The New York Post’s cover story on the brutal murder of Satmar property developer Menachem Stark – “Who Didn’t Want this Guy Dead?” – has sparked charges of gross insensitivity and anti-Semitism. Even if the most heinous charges of slumlordship are true – which Stark is not here to defend – is there an implication that he deserved to die?
There can be no question that the outrageous caption was ominous and gave the impression that Stark – a father of seven with a strong reputation for philanthropy in his community – died in some kind of mafia-style hit due to shady business dealings. The Post should take responsibility for conveying that unfair, uncorroborated, and unjust impression.
But what makes this story so mystifying is that charges of anti-Semitism against the Post would seem not just misguided but insane. The Post just might be the single strongest supporter of Israel of any mainstream publication in the U.S. Its proprietor, Rupert Murdoch, is one of Israel’s true, stalwart, and international friends and is on record praising Israel in the most glowing terms on innumerable occasions, including this: “Israel is successful because it is one of several countries whose economy revolves around the human mind and it is really a light unto the nations. Bear in mind that everything that happens in Israel happens despite all the threats to the country… As far as I’m concerned, what was right for King David is right for me.

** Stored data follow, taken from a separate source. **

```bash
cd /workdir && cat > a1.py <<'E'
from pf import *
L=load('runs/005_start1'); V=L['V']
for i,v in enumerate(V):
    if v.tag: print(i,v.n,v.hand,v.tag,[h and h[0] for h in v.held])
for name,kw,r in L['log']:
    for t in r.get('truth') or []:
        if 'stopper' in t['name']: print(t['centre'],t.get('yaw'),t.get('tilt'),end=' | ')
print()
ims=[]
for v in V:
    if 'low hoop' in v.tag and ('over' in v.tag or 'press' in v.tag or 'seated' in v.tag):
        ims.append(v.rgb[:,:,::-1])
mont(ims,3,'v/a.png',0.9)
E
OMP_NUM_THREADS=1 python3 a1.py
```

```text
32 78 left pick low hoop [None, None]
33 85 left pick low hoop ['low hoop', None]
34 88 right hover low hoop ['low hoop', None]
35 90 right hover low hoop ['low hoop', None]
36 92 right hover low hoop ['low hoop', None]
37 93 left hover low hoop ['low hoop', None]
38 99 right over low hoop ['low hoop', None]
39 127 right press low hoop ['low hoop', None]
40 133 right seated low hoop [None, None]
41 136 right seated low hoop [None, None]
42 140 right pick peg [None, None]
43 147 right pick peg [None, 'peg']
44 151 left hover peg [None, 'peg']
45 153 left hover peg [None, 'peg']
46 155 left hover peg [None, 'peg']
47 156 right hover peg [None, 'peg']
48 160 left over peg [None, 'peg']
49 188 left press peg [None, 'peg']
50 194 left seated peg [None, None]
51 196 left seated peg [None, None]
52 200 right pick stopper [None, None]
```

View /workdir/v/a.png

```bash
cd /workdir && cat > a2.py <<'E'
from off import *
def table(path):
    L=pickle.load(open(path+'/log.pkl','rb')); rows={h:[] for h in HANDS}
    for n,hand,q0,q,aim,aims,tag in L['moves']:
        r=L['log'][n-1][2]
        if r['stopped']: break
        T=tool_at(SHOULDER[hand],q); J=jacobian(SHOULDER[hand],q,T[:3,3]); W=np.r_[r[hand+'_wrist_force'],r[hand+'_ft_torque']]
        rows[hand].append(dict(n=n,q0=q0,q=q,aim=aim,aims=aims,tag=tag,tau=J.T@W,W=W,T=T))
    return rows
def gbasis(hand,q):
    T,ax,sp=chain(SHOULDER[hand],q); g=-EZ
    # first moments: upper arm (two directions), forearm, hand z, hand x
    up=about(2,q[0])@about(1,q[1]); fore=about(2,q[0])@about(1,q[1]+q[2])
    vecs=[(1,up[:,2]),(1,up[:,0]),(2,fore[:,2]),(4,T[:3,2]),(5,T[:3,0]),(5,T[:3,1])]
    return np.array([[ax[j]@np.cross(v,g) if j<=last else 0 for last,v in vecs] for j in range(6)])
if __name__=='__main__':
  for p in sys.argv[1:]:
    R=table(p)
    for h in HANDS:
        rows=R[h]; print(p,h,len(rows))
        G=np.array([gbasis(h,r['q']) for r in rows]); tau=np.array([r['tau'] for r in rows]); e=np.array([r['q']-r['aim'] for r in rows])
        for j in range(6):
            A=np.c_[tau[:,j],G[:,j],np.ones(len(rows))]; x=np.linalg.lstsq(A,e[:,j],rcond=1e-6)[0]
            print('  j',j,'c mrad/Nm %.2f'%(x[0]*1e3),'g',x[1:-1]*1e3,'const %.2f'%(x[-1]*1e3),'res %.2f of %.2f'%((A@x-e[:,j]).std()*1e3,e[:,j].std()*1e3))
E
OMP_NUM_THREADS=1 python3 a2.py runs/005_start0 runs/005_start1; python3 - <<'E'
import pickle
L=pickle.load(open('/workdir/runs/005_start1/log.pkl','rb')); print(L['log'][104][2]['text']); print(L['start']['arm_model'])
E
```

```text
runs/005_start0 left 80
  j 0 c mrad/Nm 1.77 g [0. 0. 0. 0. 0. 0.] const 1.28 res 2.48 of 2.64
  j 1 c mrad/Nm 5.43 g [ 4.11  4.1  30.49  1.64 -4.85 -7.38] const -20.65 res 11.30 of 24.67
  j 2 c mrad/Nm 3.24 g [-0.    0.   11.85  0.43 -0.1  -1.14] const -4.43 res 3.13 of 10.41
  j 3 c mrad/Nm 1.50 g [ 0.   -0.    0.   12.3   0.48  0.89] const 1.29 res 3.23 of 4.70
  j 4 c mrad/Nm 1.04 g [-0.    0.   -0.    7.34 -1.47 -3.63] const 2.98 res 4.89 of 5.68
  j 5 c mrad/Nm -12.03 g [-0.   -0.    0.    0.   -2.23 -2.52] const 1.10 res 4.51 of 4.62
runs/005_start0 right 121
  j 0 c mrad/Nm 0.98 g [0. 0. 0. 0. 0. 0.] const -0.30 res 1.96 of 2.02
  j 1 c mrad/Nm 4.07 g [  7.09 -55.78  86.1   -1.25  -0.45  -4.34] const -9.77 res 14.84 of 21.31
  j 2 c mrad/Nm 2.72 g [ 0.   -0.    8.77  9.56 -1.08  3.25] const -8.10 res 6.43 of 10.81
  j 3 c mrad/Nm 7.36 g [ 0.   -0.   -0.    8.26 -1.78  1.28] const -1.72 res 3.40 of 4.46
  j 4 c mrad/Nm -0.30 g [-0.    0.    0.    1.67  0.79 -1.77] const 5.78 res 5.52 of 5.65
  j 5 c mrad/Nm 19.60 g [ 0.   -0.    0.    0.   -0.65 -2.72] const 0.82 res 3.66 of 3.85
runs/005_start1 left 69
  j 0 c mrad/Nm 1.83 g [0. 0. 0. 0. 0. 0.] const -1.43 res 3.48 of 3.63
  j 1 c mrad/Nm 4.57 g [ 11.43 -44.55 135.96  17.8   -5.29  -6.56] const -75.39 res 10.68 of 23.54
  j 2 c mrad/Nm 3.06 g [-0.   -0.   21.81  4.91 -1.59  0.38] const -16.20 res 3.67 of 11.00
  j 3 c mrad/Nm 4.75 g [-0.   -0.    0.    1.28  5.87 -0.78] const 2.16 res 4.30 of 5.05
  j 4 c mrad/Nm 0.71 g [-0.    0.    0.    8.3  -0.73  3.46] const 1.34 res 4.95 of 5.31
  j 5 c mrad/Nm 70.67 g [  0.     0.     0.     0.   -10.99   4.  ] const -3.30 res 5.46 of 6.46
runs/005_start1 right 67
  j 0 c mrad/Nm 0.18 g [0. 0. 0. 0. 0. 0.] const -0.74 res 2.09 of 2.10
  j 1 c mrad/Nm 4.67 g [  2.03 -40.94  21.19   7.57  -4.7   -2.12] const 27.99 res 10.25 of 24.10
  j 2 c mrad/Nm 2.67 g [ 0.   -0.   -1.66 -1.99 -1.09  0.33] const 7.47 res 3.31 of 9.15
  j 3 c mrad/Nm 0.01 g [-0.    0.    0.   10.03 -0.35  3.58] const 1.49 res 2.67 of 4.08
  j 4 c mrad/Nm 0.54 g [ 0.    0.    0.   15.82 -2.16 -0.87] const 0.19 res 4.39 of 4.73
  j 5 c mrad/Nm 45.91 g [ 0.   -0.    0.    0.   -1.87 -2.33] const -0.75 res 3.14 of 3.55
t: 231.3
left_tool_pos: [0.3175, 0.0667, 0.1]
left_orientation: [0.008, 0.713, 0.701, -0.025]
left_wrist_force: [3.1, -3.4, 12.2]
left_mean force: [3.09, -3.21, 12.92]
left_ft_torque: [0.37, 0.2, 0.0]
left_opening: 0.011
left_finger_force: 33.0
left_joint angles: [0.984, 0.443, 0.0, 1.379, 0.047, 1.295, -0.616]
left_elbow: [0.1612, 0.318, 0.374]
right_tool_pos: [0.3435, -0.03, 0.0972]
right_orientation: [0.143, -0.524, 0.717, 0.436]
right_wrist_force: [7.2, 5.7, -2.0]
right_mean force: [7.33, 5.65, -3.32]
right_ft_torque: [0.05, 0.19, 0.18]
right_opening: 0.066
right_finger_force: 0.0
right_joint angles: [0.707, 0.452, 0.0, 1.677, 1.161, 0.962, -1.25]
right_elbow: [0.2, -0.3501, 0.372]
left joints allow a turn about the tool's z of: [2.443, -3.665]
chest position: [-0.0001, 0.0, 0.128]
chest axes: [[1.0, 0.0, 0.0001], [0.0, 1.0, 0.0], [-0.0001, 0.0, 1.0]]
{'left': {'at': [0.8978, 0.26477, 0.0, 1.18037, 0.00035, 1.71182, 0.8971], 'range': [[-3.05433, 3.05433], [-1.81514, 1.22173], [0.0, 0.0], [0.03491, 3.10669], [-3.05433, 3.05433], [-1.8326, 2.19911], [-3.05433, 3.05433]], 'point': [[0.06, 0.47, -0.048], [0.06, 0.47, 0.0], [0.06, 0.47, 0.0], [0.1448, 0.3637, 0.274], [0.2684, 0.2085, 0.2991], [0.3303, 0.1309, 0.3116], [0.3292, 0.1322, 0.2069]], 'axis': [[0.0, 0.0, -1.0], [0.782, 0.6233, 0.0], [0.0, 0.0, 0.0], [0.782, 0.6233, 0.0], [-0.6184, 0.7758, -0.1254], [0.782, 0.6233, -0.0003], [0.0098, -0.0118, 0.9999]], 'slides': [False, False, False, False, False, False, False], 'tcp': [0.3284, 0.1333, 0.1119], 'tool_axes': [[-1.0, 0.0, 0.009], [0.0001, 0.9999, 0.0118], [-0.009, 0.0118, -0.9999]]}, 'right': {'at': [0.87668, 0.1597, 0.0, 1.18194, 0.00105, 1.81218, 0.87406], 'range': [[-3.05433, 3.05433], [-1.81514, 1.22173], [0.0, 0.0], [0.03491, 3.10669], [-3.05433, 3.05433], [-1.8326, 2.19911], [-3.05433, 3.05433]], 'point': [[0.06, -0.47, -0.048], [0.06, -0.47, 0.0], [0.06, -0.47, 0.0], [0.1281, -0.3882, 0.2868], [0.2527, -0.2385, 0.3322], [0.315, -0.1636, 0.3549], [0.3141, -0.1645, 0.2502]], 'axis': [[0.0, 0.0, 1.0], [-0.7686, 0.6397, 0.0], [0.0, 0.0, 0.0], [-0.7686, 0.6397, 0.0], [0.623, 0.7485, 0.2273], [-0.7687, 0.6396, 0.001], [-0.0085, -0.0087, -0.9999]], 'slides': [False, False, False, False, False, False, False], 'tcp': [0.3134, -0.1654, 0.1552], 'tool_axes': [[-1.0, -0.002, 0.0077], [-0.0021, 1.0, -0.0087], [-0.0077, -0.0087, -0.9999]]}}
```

Therefore, to me, Jerusalem is the capital of the State of Israel.”
I have heard people tell, me that even the most trusted publications are still tinged with anti-Semitism. Anti-Semitism is endemic. It lurks just beneath the surface even among non-Jewish supporters. Is this not what the Talmud says, that “it is a law of nature that Esau (understood to mean the non-Jewish nations) hates Jacob?”
I consider this belief, that anti-Semitism is some sort of genetic inheritance of the non-Jewish nations, always simmering just beneath the surface, to be one of the most destructive Jewish ideas that must finally be repudiated. It not only punishes friends along with foes, but it severely limits the Jewish people from developing their fullest potential.
No one would fault the most persecuted of nations for harboring a congenital belief that non-Jewish society remains rampant with anti-Semitism. But Jews, as a people, will never assert their place among the nations and have a dramatic impact on world events until they finally abandon the belief that latent anti-Semitism animates their Gentile neighbors.
American Supreme Court Justice Clarence Thomas, although black, is no hero of America’s African-American community. The principal reason, arguably, is that he is a conservative who opposes affirmative action that would give blacks preferential treatment in education and jobs. But he maintains that positive discrimination undermines a community’s sense of self-reliance.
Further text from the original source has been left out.